Isabel Hardman Isabel Hardman

A dose of understanding

They may be dangerous, but anti-vaxxers still just want to protect their children

What a baffling group of people anti-vaxxers are. They rail against one of the miracles of modern medicine, peddling scare stories about vaccines which had nearly eradicated many deadly childhood illnesses in the developed world.

Baffling, of course, is too soft a word for many: they’re dangerous, because their anti-science views don’t just put their own children at risk, but wider society. The uptake of the measles, mumps and rubella vaccine in Britain is at 87.5 per cent. This sounds a lot, but isn’t close to the 95 per cent threshold that the World Health Organisation (WHO) says will ensure ‘herd immunity’ — which is when a disease cannot spread through a community. In the first six months of 2018, there were more than 41,000 cases of measles in Europe, nearly double the number over the whole of the previous year.
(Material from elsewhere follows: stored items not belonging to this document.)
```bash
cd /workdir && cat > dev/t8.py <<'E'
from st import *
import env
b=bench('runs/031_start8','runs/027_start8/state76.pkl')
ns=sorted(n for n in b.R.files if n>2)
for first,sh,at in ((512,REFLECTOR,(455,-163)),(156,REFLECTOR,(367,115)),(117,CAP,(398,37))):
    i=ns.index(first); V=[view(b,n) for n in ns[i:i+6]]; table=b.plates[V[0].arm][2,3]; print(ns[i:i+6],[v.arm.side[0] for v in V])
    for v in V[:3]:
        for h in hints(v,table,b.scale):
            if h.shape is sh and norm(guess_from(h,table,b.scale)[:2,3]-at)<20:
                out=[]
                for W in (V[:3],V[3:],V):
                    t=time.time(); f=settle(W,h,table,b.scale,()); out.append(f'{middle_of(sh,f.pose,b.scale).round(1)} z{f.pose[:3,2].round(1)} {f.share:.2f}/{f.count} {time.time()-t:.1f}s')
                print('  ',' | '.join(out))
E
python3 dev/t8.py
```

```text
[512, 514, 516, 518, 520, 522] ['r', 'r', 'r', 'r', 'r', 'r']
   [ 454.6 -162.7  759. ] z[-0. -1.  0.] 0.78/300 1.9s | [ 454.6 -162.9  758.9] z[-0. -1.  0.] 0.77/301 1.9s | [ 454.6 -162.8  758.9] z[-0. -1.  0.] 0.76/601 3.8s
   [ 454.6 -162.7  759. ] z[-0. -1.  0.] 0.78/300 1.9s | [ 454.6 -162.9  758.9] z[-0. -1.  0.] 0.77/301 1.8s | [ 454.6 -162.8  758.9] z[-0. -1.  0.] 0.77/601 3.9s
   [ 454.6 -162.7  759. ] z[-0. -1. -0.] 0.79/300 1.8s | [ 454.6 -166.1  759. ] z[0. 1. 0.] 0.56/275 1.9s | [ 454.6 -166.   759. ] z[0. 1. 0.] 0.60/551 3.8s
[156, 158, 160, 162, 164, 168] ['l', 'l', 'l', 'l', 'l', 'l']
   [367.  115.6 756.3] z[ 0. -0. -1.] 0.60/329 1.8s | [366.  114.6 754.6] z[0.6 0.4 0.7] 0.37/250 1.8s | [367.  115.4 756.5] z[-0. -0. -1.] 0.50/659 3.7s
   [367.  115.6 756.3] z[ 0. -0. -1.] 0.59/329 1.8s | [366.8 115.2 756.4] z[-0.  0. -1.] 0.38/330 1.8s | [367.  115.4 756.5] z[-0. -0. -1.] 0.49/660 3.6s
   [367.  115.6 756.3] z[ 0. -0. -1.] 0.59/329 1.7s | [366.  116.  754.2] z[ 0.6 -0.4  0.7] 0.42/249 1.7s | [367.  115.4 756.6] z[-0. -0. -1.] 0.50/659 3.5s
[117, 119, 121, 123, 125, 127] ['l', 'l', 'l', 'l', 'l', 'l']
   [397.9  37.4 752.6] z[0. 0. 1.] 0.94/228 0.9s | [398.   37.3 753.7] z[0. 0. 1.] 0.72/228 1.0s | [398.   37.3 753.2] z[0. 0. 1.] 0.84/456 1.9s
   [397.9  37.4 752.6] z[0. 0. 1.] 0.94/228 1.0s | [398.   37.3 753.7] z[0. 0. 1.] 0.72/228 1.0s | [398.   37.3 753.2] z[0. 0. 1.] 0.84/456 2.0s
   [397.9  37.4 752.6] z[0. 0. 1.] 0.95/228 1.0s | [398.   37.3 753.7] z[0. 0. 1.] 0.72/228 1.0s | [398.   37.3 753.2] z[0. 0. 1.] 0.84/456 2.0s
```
The WHO has named what it calls ‘vaccine hesitancy’ as one of the ten biggest threats to global health in 2019. In developing countries, parents are scared away from vaccines by superstition. In Britain, the anti-vax movement spreads through WhatsApp and Facebook. NHS England boss Simon Stevens said recently that parents at his children’s school were sharing fake stories about vaccines, and warned that this was ‘as irresponsible as it is to say don’t bother to tell your kids to look both ways before they cross the road’.

Magda Taylor is one of those British campaigners against vaccines. She runs a group called The Informed Parent, and in her eyes, the scientific community isn’t being open with parents about these problems, preferring to shout down anyone who raises concerns. Taylor and others often focus on the failure of medics to give parents the full details about the side effects of vaccinations, including very rare but potentially deadly allergic reactions.